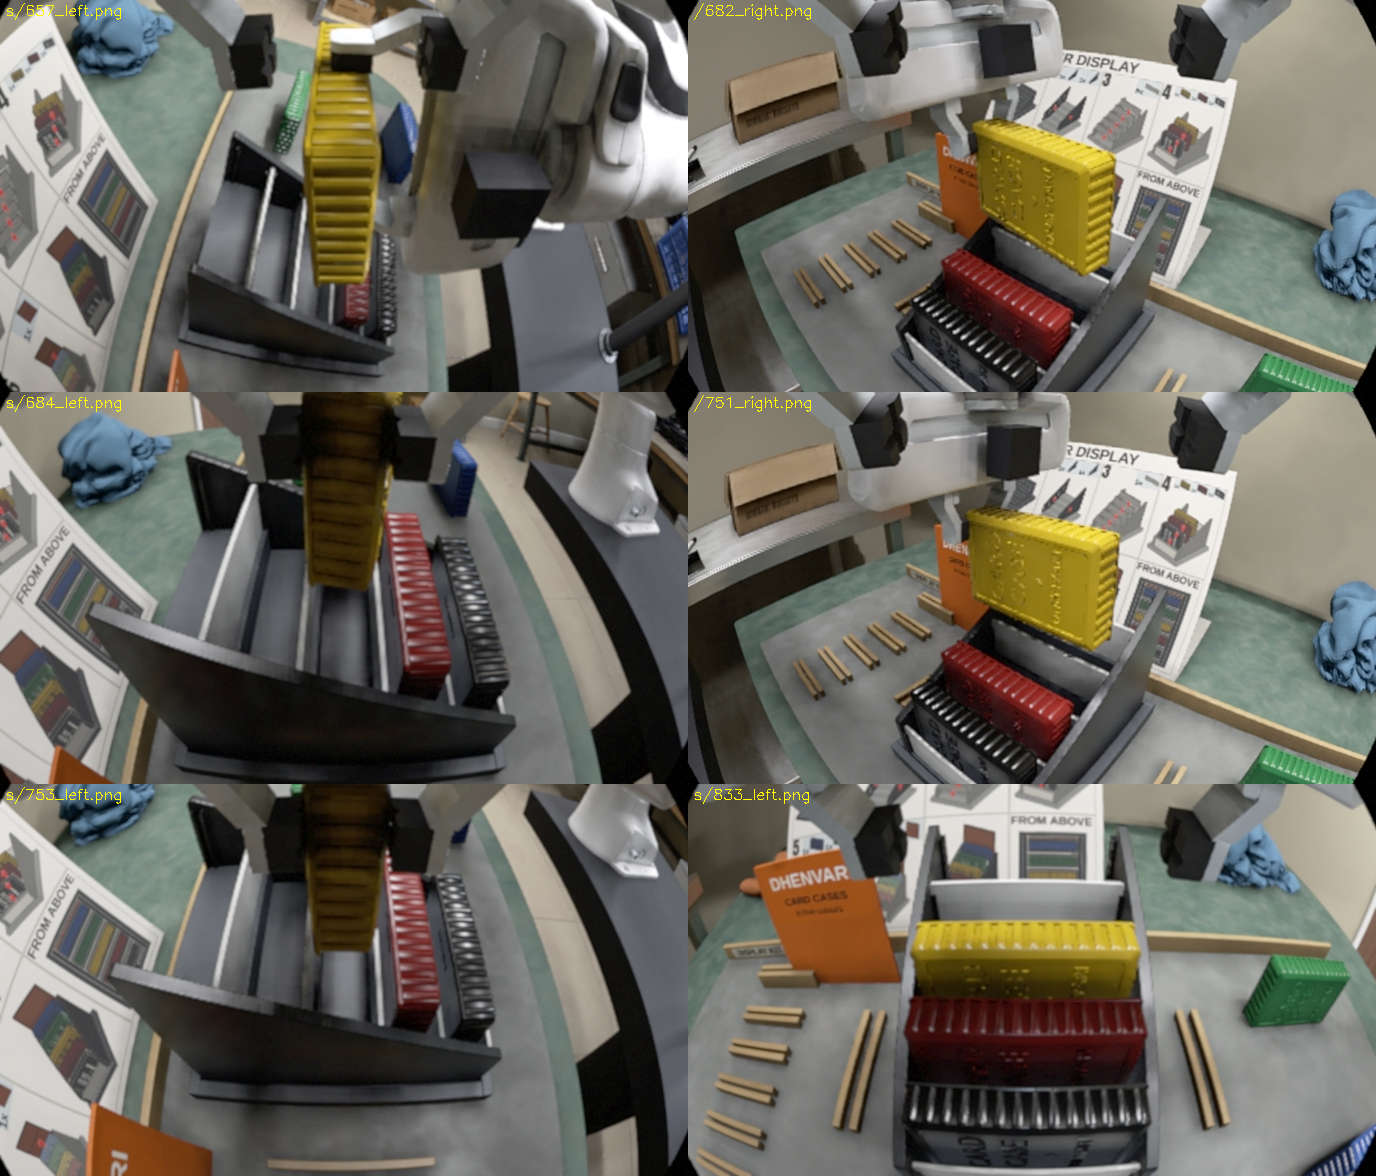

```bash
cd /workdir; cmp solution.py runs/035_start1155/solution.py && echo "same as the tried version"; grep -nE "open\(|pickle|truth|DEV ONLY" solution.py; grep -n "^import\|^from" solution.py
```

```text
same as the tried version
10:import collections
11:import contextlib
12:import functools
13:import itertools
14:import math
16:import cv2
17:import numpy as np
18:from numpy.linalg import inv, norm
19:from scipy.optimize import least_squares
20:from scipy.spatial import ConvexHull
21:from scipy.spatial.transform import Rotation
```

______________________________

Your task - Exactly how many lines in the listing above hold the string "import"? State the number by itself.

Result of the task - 12